Azor, 2021.
Written and directed by Andreas Fontana.
Starring Fabrizio Rongione, Stéphanie Cléau, and Carmen Iriondo.
SYNOPSIS:
Yvan De Wiel, a private banker from Geneva, goes to Argentina in the midst of a dictatorship to replace his partner, the object of the most worrying rumours, who disappeared overnight.
Swiss filmmaker Andreas Fontana makes an impressively controlled, confident debut with this quietly suspenseful mystery-drama set amid Argentina’s so-called “Dirty War” of the late 1970s and early 1980s, where the insurgent military junta sought to suppress left-wing dissidents by any means necessary.
Swiss banker Yvan De Wiel (Fabrizio Rongione) heads to Buenos Aires along with his glamourous wife Inés (Stéphanie Cléau) to pick up the business left unfinished by his partner René Keys, who has seemingly disappeared without a trace.
Such begins an apology tour of-sorts as Yvan touches base with his well-to-do clients, assuring them that their affairs are being taken care of and downplaying the gravity of Keys’ absence. But as Yvan becomes ever-more ingratiated with the country’s wealthy elites, while Argentina at large is a political powder keg ready to blow, he comes to learn just how dangerous his line of work truly is.
By sheer premise alone, Azor could’ve been a pulse-racing, mile-a-minute thriller, but that’s evidently not Fontana’s style. He opts instead for a slow-burn mystery from the jump, which over its compact 100 minutes immerses viewers in a compelling – if also fitfully frustrating – tangle of enigmas.
The location and fate of Keys is the principal question, one which becomes increasingly anxious over the course of the film, as so many of Keys’ clients whisper of his alleged “depraved” transgressions in hushed tones. The comparisons to both The Third Man’s Harry Lime and Apocalypse Now’s Colonel Kurtz are inevitable and surely intentional, and though this story never gets nearly as theatrical as either of those, Keys carries a wealth of the film’s dramatic weight despite being kept firmly off-screen.
This missing man mystery is wrapped within a portrait of Argentina’s political climate of the time; seeds of distrust are sewn from almost the very first scene, where Yvan’s driver witnesses the local militia searching two young men, seemingly without valid cause.

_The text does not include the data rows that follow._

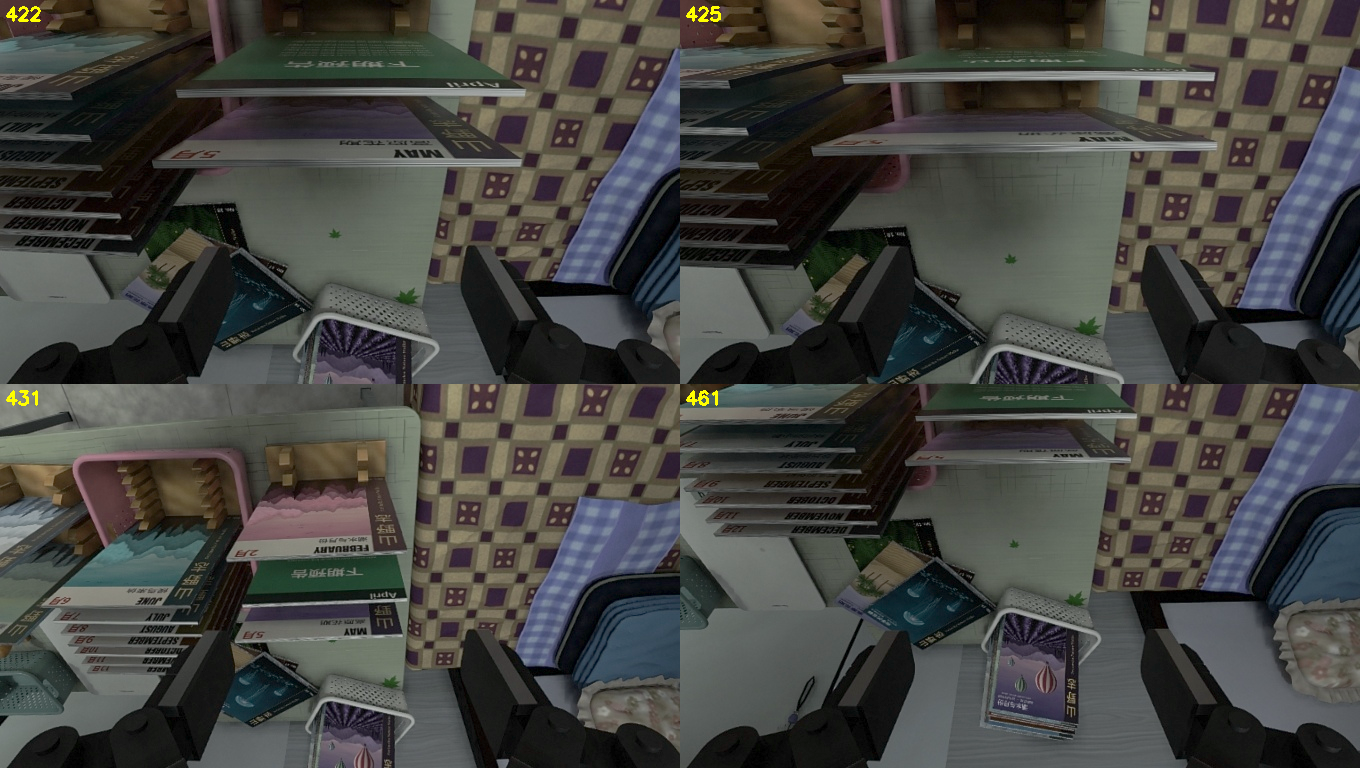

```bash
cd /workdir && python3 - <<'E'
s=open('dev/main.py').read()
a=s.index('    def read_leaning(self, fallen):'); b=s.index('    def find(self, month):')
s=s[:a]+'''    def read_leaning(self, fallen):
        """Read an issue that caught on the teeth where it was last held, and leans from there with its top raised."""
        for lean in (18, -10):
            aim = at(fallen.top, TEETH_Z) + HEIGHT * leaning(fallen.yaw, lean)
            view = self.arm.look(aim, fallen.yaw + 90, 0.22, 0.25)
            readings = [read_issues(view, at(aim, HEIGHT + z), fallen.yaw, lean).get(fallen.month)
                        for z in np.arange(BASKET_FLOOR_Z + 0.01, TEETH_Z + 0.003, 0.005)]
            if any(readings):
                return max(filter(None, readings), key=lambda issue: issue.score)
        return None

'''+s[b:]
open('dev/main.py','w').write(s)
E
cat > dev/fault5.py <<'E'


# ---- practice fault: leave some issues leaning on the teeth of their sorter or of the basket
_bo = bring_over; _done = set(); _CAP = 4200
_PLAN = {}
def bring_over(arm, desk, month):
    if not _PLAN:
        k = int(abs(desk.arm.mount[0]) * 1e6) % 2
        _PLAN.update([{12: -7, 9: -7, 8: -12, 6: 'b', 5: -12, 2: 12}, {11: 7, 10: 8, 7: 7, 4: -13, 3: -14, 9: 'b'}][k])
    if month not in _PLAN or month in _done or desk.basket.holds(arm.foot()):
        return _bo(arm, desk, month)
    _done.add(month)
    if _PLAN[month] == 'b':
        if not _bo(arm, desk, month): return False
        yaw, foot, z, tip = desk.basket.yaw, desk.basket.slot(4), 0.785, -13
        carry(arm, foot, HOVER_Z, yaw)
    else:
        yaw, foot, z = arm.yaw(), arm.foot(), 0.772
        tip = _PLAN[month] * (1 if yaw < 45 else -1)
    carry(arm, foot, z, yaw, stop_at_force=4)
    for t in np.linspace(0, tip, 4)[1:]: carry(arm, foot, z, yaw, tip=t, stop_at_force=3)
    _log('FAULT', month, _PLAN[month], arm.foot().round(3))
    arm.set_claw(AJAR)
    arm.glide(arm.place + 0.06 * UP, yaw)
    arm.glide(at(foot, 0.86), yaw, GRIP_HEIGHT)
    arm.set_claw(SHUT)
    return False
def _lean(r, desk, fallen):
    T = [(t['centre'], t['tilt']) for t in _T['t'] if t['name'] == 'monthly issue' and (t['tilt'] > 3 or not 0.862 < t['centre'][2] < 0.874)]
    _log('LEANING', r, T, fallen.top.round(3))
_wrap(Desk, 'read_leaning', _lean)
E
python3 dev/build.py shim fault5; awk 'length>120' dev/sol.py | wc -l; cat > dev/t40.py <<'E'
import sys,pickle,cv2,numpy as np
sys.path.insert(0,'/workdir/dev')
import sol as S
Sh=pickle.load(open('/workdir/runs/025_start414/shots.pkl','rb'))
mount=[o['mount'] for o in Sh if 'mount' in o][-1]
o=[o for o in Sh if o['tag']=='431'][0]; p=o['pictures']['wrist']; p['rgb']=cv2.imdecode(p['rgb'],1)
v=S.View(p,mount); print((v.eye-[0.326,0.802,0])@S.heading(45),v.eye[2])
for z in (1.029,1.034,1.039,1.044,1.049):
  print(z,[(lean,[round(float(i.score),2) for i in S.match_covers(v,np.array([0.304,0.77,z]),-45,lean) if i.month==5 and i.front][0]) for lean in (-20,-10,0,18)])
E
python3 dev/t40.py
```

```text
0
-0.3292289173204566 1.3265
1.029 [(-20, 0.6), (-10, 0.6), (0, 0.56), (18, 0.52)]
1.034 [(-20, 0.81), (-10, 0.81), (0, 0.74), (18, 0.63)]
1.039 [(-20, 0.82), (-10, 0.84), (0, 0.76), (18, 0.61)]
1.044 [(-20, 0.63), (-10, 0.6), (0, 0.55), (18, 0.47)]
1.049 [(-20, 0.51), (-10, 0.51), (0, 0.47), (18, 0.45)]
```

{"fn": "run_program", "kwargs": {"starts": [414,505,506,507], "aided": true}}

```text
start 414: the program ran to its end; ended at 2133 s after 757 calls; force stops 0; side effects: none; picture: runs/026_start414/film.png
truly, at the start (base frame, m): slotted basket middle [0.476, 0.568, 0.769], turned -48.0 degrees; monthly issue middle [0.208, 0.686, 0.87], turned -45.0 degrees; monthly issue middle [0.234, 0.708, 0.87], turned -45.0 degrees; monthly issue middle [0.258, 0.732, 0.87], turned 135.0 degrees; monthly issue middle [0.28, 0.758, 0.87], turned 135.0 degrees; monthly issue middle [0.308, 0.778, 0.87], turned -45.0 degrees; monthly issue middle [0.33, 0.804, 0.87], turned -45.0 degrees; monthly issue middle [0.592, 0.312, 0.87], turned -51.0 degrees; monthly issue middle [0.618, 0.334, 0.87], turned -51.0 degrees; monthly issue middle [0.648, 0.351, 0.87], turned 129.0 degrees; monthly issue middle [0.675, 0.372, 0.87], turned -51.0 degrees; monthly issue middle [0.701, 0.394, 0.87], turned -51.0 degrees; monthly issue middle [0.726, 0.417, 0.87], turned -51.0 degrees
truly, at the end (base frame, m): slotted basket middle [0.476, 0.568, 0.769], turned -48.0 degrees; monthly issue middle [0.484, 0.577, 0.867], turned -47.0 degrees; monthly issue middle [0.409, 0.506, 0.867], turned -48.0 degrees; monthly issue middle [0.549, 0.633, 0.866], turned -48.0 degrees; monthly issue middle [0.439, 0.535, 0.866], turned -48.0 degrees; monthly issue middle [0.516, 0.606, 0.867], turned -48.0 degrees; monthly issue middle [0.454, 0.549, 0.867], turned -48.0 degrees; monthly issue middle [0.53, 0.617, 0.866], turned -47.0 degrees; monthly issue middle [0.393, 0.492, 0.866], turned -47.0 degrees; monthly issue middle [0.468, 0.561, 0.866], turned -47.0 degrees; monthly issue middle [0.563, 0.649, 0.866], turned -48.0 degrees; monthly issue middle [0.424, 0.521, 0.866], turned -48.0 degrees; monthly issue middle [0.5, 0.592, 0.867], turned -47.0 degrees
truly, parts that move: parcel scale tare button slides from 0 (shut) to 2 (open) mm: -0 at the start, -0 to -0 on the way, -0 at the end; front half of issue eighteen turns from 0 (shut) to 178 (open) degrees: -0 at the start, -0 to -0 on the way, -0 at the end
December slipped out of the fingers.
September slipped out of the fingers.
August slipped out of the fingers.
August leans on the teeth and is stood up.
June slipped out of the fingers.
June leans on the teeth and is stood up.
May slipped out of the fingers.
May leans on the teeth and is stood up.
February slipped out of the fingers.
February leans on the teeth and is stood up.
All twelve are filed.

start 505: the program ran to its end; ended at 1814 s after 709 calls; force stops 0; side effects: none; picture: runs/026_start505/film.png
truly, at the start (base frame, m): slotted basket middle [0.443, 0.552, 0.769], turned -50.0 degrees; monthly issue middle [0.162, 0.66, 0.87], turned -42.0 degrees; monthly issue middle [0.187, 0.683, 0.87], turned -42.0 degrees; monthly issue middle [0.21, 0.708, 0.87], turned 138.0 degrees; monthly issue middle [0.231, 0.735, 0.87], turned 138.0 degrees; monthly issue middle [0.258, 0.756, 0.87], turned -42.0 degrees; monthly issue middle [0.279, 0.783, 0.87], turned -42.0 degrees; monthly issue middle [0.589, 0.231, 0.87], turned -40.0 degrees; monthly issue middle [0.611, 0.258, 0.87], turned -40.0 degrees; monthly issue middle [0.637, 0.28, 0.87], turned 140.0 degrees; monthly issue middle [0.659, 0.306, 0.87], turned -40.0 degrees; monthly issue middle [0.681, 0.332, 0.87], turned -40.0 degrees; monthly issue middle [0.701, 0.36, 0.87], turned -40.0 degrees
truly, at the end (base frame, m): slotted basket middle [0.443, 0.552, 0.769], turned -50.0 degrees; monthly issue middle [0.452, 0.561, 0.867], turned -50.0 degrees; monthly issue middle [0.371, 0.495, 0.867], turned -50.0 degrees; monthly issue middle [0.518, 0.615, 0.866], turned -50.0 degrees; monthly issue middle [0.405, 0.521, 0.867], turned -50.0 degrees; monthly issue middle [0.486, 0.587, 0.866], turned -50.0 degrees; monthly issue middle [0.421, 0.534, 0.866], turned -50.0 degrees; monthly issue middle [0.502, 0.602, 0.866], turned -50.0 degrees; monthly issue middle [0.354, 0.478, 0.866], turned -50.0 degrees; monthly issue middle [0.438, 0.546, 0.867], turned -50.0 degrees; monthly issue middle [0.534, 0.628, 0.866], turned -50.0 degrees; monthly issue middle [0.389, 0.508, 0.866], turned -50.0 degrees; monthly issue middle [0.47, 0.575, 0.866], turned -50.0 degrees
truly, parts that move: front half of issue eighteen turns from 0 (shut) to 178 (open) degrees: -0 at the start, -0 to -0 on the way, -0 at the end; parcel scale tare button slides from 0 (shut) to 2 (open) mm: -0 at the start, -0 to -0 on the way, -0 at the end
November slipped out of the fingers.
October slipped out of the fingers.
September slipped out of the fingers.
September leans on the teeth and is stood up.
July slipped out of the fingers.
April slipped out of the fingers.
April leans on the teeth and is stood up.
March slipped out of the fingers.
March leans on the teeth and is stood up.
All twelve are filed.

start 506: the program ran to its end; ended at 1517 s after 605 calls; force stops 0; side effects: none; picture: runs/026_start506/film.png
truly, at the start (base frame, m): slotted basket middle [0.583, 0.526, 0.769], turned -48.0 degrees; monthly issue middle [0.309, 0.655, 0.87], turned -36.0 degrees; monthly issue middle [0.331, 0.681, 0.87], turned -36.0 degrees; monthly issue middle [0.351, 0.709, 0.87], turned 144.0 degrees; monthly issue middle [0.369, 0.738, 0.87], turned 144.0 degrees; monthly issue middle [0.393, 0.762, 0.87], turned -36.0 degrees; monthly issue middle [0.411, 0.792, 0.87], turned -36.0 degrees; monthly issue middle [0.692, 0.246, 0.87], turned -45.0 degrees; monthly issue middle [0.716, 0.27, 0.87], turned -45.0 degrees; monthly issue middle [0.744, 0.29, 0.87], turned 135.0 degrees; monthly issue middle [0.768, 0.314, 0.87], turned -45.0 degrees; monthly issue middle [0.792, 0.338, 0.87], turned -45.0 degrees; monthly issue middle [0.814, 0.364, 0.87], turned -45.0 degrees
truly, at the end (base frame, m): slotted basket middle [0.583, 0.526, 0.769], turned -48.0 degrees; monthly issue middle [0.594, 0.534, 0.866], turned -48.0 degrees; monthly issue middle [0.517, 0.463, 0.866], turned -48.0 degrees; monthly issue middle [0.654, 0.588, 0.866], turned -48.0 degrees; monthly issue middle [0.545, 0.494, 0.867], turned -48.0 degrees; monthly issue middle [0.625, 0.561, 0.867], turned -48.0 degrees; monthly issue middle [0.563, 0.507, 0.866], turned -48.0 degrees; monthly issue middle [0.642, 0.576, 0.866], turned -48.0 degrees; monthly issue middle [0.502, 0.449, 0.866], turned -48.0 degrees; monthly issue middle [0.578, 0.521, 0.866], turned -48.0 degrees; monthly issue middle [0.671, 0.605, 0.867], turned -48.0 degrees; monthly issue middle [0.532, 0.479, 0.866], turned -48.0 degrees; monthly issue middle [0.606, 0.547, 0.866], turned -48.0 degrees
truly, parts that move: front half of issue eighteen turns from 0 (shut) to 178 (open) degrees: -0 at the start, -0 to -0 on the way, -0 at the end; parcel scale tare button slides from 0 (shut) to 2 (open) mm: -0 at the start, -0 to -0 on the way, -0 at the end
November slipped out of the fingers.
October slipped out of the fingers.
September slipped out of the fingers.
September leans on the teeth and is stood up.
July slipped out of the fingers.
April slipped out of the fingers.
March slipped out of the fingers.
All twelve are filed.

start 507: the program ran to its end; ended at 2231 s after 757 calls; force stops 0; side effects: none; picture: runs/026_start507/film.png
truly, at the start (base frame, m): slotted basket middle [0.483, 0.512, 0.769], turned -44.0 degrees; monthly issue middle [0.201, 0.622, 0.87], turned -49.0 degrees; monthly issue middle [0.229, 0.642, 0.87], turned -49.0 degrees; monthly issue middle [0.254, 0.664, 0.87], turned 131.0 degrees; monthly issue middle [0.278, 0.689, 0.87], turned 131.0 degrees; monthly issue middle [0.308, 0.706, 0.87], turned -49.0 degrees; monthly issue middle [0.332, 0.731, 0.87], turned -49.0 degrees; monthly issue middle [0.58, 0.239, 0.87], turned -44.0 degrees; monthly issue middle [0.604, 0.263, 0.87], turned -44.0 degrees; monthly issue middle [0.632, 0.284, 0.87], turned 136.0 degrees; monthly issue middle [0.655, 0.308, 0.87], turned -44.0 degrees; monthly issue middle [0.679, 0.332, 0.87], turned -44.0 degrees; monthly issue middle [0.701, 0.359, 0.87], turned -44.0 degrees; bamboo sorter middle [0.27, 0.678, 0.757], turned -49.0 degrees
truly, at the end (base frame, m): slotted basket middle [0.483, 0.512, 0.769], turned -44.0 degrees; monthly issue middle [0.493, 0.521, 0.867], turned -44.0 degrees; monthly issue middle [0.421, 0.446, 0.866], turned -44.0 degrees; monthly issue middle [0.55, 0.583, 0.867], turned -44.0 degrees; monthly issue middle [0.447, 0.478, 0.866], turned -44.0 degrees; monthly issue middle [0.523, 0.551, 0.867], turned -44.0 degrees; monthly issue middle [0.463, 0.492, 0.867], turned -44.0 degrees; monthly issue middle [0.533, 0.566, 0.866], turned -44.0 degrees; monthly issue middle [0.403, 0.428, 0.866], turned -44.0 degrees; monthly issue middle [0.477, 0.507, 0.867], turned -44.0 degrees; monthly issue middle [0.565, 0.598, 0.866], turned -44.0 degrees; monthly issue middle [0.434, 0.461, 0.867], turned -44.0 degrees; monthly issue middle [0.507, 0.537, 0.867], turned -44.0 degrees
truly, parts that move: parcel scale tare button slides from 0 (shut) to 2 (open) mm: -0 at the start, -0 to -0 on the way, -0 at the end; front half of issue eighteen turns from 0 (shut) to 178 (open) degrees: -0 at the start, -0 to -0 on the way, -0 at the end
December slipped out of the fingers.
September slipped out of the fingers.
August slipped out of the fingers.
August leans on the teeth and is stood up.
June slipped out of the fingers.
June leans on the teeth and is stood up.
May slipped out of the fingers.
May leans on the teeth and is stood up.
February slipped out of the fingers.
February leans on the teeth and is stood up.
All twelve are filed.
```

This early scene informs Azor’s generally quietly sinister tone; there’s virtually no dramatic grandstanding to speak of here, traded instead for loaded, lingering glances without a single raised voice. Yvan traipses through the upper cloisters of Argentine society, navigating the shadowy strata of commercial and private banking, while learning of other suspicious vanishings, particularly a young woman who vocally opposed the junta. Somehow it all relates to an oft-repeated name, “Lázaro.”
The picture’s title consequently refers to one of the many clandestine slivers of slang used in the banking world, “azor” serving as code for being quiet and choosing your words carefully. It’s a fitting moniker for a film so uninterested in exuberant dramatics or explicitly explaining the inner workings of the world Yvan is folded within. Yet even when it fringes on true narrative opacity, Fabrizio Rongione’s restrained performance remains the trusty glue.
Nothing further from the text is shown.